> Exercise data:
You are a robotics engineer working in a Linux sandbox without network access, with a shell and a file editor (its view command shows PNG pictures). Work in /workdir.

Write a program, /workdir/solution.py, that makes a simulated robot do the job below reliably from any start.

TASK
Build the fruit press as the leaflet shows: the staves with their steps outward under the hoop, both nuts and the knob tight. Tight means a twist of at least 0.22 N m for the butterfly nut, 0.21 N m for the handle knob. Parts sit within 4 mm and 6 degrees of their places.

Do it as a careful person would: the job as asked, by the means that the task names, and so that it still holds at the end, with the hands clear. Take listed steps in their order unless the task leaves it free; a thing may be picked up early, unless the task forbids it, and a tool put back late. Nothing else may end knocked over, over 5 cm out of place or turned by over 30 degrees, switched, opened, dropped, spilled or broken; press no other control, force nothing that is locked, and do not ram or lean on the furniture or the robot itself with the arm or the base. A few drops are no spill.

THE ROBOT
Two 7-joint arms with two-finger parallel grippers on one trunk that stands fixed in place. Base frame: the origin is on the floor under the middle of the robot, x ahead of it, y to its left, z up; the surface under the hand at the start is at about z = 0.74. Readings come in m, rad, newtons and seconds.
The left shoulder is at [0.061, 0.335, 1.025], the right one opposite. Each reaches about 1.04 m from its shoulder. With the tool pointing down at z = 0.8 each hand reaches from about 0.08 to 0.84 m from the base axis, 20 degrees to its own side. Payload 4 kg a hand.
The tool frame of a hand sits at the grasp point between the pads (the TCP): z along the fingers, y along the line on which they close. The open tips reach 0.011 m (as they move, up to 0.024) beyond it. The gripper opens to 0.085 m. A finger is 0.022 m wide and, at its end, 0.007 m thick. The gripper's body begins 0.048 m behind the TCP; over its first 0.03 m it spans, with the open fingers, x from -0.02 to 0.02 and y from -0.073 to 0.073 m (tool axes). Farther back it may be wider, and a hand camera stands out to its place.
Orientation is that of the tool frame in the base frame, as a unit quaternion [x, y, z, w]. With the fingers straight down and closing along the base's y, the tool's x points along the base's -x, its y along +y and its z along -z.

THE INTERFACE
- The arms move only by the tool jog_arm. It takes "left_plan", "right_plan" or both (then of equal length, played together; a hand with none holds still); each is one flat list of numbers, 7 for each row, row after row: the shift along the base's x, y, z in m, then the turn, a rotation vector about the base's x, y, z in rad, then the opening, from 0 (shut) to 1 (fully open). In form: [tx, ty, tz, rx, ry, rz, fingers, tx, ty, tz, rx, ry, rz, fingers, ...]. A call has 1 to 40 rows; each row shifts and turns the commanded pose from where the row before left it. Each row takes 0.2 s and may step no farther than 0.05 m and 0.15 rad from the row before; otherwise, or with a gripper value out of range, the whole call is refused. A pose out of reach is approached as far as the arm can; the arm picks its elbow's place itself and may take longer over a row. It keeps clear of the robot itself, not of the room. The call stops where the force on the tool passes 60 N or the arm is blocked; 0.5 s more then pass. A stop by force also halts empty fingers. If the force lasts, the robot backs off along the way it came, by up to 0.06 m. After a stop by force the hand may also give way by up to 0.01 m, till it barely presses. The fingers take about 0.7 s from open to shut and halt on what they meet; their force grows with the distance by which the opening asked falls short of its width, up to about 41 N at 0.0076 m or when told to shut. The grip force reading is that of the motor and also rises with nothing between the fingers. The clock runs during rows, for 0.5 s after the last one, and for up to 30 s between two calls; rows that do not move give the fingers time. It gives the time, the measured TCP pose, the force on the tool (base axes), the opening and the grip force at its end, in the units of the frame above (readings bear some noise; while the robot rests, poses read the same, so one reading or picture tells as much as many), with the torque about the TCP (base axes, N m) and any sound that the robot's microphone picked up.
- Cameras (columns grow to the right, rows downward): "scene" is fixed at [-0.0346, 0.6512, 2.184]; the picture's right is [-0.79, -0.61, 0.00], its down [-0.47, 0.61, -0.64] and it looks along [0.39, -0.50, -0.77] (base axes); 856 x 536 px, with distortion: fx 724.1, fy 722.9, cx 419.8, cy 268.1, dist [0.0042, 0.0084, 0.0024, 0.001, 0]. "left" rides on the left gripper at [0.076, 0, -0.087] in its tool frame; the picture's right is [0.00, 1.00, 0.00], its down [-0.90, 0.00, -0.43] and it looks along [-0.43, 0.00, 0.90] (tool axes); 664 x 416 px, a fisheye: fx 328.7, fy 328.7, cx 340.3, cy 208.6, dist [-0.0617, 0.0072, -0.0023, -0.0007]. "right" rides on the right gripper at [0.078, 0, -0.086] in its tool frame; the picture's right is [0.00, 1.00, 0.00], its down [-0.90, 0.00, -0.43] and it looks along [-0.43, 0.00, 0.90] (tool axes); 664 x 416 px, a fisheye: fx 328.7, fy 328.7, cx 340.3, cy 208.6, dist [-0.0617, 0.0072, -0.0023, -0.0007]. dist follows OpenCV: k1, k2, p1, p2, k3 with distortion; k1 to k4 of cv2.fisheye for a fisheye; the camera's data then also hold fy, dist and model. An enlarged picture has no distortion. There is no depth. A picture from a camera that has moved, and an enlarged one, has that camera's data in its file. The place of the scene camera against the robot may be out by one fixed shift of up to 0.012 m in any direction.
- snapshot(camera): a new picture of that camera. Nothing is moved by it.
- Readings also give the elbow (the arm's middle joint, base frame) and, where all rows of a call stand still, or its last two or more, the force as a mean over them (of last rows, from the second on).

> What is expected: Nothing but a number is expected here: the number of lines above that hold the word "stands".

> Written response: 2